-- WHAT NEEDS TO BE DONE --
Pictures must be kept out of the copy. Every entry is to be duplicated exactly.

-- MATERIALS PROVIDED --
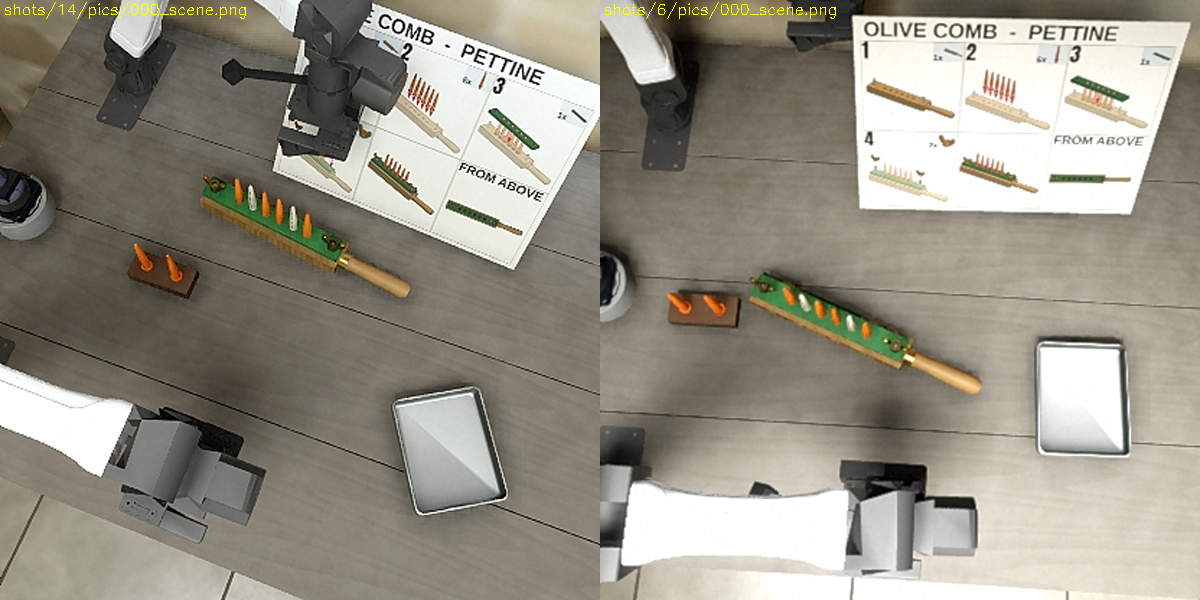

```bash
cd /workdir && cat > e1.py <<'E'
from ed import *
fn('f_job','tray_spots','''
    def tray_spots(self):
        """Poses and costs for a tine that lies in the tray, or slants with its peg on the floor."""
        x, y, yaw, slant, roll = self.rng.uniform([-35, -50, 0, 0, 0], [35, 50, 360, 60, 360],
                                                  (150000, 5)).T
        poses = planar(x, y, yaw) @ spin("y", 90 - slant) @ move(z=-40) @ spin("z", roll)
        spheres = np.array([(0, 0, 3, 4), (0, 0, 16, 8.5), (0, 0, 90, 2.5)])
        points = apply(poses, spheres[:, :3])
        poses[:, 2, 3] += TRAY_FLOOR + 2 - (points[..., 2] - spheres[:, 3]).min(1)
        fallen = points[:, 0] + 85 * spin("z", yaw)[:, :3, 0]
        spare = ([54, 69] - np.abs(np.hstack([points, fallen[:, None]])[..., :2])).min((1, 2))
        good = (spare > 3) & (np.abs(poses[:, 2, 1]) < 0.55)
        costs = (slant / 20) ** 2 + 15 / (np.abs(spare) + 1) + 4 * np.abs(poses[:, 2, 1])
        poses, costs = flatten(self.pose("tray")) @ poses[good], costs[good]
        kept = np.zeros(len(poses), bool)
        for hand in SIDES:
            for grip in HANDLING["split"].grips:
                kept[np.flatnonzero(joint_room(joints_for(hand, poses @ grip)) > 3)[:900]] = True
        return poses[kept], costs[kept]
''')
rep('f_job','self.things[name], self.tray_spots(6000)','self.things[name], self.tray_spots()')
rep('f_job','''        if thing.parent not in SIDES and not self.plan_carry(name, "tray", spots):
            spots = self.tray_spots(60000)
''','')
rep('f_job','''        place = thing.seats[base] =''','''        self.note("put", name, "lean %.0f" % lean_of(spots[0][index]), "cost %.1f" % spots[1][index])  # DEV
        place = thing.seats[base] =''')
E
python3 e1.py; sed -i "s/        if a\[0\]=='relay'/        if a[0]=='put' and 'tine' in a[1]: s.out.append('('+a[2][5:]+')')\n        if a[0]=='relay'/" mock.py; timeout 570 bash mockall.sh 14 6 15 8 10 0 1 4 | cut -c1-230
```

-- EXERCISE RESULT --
```bash
cd /workdir && cat > e1.py <<'E'
from ed import *
fn('f_job','tray_spots','''
    def tray_spots(self):
        """Poses and costs for a tine that lies in the tray, or slants with its peg on the floor."""
        x, y, yaw, slant, roll = self.rng.uniform([-35, -50, 0, 0, 0], [35, 50, 360, 60, 360],
                                                  (150000, 5)).T
        poses = planar(x, y, yaw) @ spin("y", 90 - slant) @ move(z=-40) @ spin("z", roll)
        spheres = np.array([(0, 0, 3, 4), (0, 0, 16, 8.5), (0, 0, 90, 2.5)])
        points = apply(poses, spheres[:, :3])
        poses[:, 2, 3] += TRAY_FLOOR + 2 - (points[..., 2] - spheres[:, 3]).min(1)
        fallen = points[:, 0] + 85 * spin("z", yaw)[:, :3, 0]
        spare = ([54, 69] - np.abs(np.hstack([points, fallen[:, None]])[..., :2])).min((1, 2))
        good = (spare > 3) & (np.abs(poses[:, 2, 1]) < 0.55)
        costs = (slant / 20) ** 2 + 15 / (np.abs(spare) + 1) + 4 * np.abs(poses[:, 2, 1])
        poses, costs = flatten(self.pose("tray")) @ poses[good], costs[good]
        kept = np.zeros(len(poses), bool)
        for hand in SIDES:
            for grip in HANDLING["split"].grips:
                kept[np.flatnonzero(joint_room(joints_for(hand, poses @ grip)) > 3)[:900]] = True
        return poses[kept], costs[kept]
''')
rep('f_job','self.things[name], self.tray_spots(6000)','self.things[name], self.tray_spots()')
rep('f_job','''        if thing.parent not in SIDES and not self.plan_carry(name, "tray", spots):
            spots = self.tray_spots(60000)
''','')
rep('f_job','''        place = thing.seats[base] =''','''        self.note("put", name, "lean %.0f" % lean_of(spots[0][index]), "cost %.1f" % spots[1][index])  # DEV
        place = thing.seats[base] =''')
E
python3 e1.py; sed -i "s/        if a\[0\]=='relay'/        if a[0]=='put' and 'tine' in a[1]: s.out.append('('+a[2][5:]+')')\n        if a[0]=='relay'/" mock.py; timeout 570 bash mockall.sh 14 6 15 8 10 0 1 4 | cut -c1-230
```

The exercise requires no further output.